O ANO É 2021 E O CARIMBO AINDA É UM PROBLEMA

O ANO É 2021 E O CARIMBO AINDA É UM PROBLEMA

Apesar de todo o avanço tecnológico experimentado pela humanidade e de já haver vários sistemas virtuais para o processamento das ações judiciais, ainda há tribunais no Brasil que trabalham com remanescentes autos em papel.

Para que os autos, nesses casos, possam ser enviados ao STJ, após a interposição de recurso especial, é feita a digitalização por alguma secretaria do tribunal local.

Nesse processo de digitalização, vez ou outra, podem ocorrer problemas de legibilidade, que impactam no juízo de admissibilidade recursal. Foi o que ocorreu recentemente no bojo dos autos do Recurso Especial n. 1.880.778 – PR. Vamos ao caso.

Interposto o recurso especial, feito o prévio juízo de admissibilidade no tribunal local, foi ele recebido e enviado, por meio de autos digitalizados, ao STJ. Lá chegando, foi proferida decisão pela presidência do tribunal, negando seguimento ao recurso, em razão da intempestividade, nos seguintes termos:

“Mediante análise do recurso de FEDERAÇÃO DOS HOSPITAIS E ESTABELECIMENTOS DE SERVIÇOS DE SAÚDE NO ESTADO DO PARANÁ e OUTROS, a data do protocolo do recurso especial está ilegível, não sendo possível verificar a sua tempestividade.

Este Superior Tribunal de Justiça firmou entendimento jurisprudencial no sentido de que é dever da parte, constatada a ilegibilidade do carimbo de protocolo, providenciar certidão da Secretaria de Protocolo do Tribunal de origem a fim de possibilitar a verificação da tempestividade recursal.

Nesse sentido, os seguintes precedentes: AgInt nos EDcl no REsp 1664579/SP, Rel. Ministro Antonio Carlos Ferreira, Quarta Turma, DJe de 09/10/2017; AgInt nos EDcl no AREsp 771.083/SP, Rel. Ministra Nancy Andrighi, Terceira Turma, DJe de 15/05/2017; e AgRg nos EDcl no AREsp 737.702/SP, Rel. Ministro Raul Araújo, Quarta Turma, DJe de 06/04/2016. (e-STJ fl. 4.559).”

Contra essa decisão monocrática foi interposto agravo interno em que a parte alegou basicamente que “após o protocolo do Recurso, os autos foram digitalizados pela Secretaria do e.
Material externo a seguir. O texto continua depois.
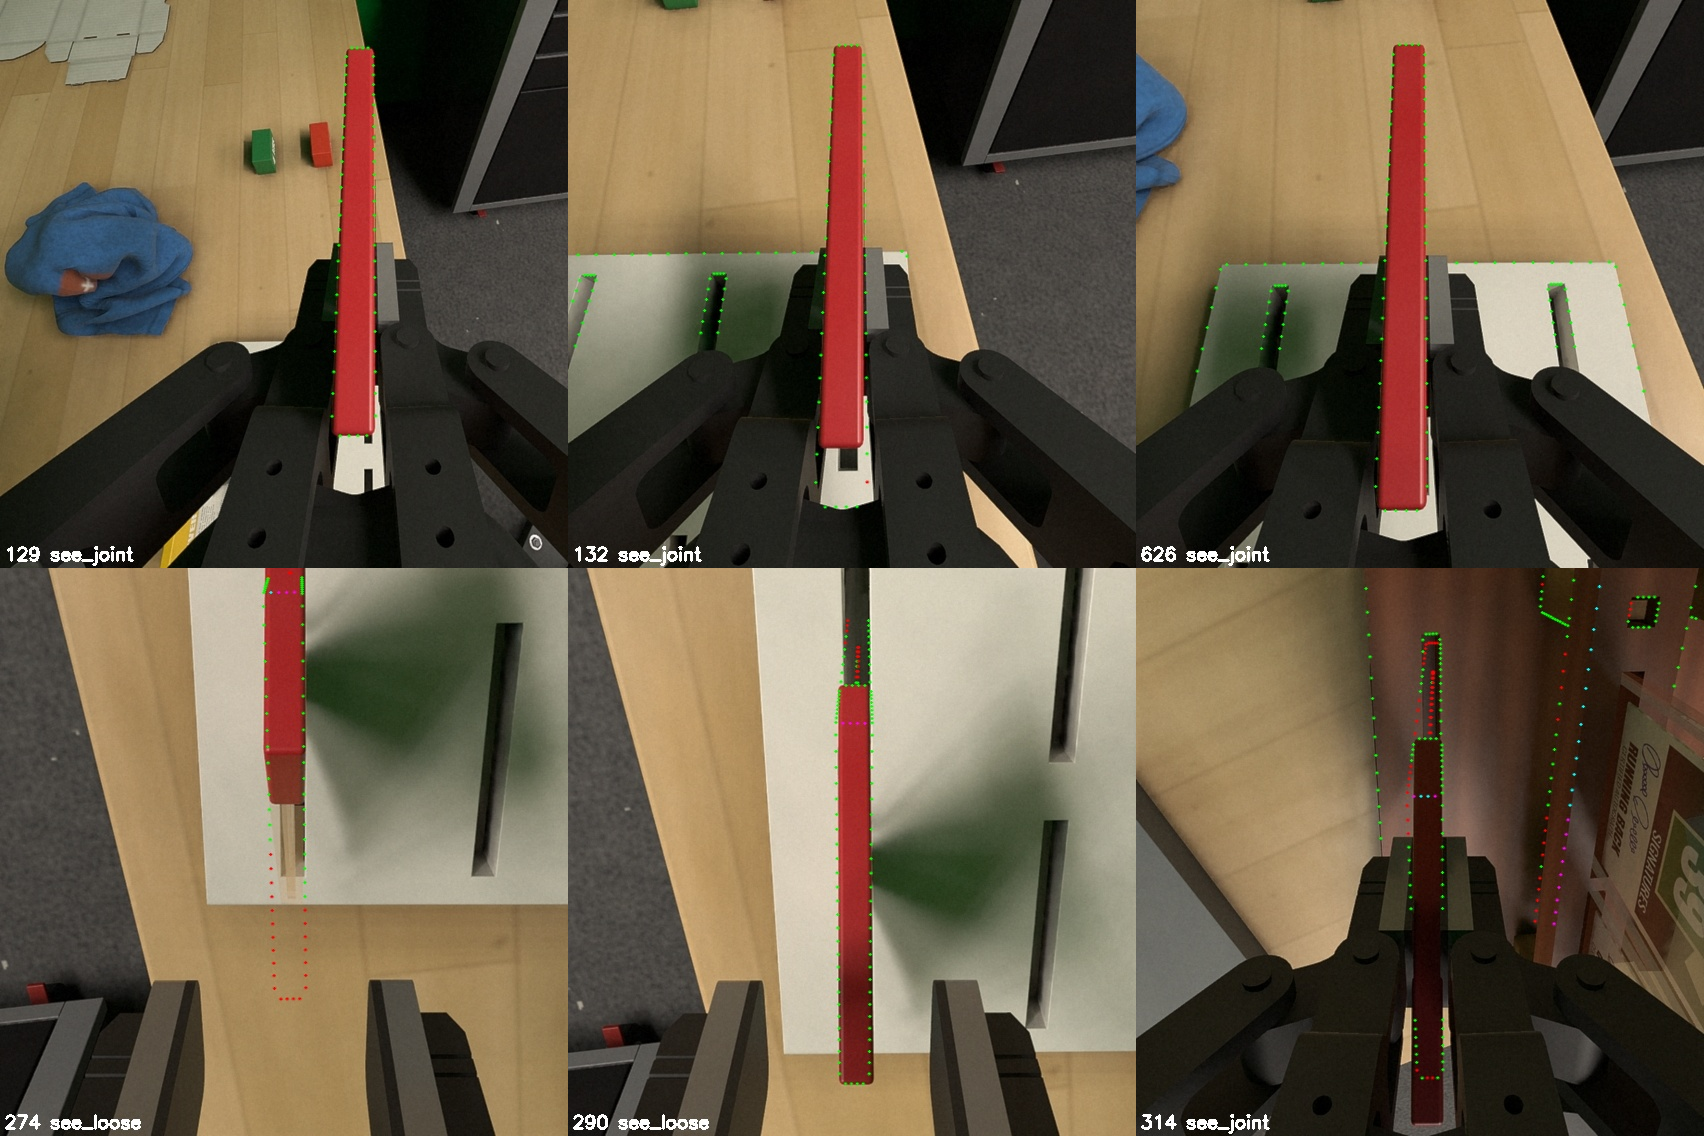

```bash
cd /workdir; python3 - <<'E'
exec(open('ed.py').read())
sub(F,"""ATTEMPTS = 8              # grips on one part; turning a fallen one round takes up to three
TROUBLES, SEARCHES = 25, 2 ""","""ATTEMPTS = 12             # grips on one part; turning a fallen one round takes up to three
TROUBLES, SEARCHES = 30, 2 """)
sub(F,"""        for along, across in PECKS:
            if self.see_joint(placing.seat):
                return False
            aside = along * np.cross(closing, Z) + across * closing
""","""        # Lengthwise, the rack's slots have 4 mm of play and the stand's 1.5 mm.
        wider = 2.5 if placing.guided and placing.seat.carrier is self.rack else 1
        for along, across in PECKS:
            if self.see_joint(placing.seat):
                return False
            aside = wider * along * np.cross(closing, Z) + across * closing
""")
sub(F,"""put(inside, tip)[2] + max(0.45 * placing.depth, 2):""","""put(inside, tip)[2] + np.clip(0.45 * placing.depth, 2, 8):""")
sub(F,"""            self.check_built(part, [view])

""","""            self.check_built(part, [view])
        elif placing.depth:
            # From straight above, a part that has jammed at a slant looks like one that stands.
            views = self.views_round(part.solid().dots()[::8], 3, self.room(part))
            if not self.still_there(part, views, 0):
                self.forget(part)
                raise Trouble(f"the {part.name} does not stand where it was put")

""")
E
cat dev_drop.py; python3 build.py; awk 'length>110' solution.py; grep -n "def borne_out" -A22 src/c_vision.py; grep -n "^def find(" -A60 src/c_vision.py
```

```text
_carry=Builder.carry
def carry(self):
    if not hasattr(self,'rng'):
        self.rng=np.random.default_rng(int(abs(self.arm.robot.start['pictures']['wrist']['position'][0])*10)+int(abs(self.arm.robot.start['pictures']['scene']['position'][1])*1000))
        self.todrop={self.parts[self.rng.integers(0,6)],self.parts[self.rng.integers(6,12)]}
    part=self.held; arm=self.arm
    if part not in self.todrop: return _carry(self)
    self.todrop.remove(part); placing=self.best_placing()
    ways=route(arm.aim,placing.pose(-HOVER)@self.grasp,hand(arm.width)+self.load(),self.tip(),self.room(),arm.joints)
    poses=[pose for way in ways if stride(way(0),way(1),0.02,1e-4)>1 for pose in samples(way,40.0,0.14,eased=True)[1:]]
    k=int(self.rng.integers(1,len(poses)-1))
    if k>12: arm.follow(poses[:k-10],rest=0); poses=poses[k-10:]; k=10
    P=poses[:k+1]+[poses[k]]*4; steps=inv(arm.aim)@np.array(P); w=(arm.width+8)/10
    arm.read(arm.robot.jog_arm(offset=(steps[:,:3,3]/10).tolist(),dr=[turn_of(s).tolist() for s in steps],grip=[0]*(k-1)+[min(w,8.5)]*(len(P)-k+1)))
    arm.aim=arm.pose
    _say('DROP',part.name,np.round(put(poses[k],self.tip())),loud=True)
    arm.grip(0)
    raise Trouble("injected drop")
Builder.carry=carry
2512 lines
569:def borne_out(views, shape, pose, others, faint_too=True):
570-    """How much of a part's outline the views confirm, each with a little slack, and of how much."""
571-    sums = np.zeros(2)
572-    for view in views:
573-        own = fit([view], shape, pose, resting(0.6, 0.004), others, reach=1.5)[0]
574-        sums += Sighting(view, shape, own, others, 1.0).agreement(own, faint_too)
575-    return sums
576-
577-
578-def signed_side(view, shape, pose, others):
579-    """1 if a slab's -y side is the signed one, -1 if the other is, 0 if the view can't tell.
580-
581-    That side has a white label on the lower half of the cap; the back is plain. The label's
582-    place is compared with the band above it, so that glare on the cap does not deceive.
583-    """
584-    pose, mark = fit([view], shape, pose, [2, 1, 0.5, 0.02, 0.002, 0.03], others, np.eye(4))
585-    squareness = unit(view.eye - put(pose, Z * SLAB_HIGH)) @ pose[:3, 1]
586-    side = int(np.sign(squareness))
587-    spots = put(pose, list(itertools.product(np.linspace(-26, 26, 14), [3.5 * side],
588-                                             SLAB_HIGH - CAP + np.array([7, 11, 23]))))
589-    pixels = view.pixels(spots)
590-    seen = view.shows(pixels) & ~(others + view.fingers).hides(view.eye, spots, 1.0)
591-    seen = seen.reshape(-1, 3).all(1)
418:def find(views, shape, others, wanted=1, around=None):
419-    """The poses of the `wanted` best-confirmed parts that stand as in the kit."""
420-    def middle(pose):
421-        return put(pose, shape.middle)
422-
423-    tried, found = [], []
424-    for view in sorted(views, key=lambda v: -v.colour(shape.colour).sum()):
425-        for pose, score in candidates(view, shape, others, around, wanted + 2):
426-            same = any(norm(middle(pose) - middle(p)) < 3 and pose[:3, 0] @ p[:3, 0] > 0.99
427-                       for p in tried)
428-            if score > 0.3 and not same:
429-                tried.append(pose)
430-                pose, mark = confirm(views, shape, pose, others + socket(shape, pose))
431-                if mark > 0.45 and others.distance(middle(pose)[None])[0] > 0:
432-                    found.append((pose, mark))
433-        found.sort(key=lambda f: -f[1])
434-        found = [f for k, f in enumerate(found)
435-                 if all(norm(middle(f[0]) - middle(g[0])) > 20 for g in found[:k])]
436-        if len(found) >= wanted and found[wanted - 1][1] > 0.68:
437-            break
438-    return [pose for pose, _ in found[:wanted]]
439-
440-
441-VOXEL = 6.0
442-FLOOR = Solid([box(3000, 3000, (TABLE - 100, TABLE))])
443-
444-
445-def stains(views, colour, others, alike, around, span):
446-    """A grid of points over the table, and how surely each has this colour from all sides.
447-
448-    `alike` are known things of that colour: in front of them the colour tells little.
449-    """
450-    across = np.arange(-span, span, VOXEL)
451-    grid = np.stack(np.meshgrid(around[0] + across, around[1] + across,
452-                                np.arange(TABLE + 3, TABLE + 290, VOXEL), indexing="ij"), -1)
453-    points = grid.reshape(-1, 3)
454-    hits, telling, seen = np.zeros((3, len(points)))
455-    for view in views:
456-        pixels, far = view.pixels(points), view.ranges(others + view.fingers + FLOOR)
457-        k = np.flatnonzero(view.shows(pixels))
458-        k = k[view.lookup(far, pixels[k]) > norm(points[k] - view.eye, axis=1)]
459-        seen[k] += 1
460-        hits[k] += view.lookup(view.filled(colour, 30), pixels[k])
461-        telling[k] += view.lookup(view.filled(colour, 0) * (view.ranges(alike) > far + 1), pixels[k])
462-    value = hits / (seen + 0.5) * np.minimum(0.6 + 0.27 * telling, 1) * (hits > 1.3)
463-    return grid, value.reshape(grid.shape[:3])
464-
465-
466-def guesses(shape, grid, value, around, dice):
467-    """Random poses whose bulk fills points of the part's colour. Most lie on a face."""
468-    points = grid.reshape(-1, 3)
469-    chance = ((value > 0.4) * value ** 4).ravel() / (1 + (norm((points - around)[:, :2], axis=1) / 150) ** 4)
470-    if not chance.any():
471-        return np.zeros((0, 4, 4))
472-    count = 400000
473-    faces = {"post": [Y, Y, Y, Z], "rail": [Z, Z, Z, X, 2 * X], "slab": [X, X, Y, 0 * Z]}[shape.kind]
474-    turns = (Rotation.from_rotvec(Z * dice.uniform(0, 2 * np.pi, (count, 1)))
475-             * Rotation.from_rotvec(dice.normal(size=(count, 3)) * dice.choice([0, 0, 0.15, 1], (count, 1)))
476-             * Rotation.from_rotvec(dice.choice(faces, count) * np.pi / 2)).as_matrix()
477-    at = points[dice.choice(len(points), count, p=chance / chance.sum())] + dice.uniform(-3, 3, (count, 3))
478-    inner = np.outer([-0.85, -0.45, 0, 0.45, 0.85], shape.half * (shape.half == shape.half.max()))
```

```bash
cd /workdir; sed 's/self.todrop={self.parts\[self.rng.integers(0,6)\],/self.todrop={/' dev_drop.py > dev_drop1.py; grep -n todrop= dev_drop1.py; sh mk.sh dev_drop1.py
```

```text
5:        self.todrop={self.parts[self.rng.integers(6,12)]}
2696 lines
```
Tribunal de origem (v. fl. 4.247 dos autos e-STJ e Doc. 01) que deixou de digitalizar o carimbo comprobatório do protocolo. (…) É evidente, portanto, que o vício que impediu a aferição da tempestividade recursal foi causado pelo próprio Tribunal de origem em momento posterior à interposição do Recurso Especial cujo conhecimento foi negado”, conforme consta do relatório feito pela ministra Nancy Andrighi.

Ao julgar o agravo interno, a Terceira Turma do STJ decidiu que, por não ser legível o protocolo do recurso especial, não seria possível aferir a sua tempestividade, impossibilitando o recebimento do recurso. Além disso, asseverou-se no acórdão que seria dever da parte “providenciar certidão da secretaria ou outro documento equivalente que possibilite a verificação da tempestividade do recurso, fazendo a juntada no ato de interposição do recurso”. E com base nisso, manteve-se a decisão monocrática.

Contra esse acórdão foram opostos embargos de declaração e ao julgá-los a Terceira Turma, sob a relatoria da ministra Nancy Andrighi, entendeu por fazer um melhor exame da matéria e reconheceu que a parte juntou certidão emitida pelo tribunal a quo que atestava a tempestividade com as razões de agravo interno, primeira oportunidade em que se manifestou nos autos após a digitalização. Nos termos do voto:

“De fato, o carimbo do protocolo e a digitalização da peça recursal são atos a serem praticados pelo Poder Judiciário. Desse modo, ainda que o advogado da parte diligencie no sentido de verificar a qualidade da digitalização da peça protocolada, a partir desse momento – protocolo -, qualquer comprovação ou manifestação acerca de eventual equívoco na digitalização será posterior ao ato da interposição do recurso: minutos, horas ou dias, mas lógica e cronologicamente posterior.”

Os declaratórios foram acolhidos e, com isso, revistas as decisões anteriores, para considerar tempestivo o recurso especial. O caso concreto foi resolvido, entretanto há questões subjacentes que merecem uma análise mais crítica.

Pelo que se narrou acima, percebe-se a reafirmação constante no STJ de um posicionamento de jurisprudência defensiva, que é verificado sempre que são proferidas decisões que negam seguimento a recursos com base em frágeis argumentos de “desobediência às formalidades”.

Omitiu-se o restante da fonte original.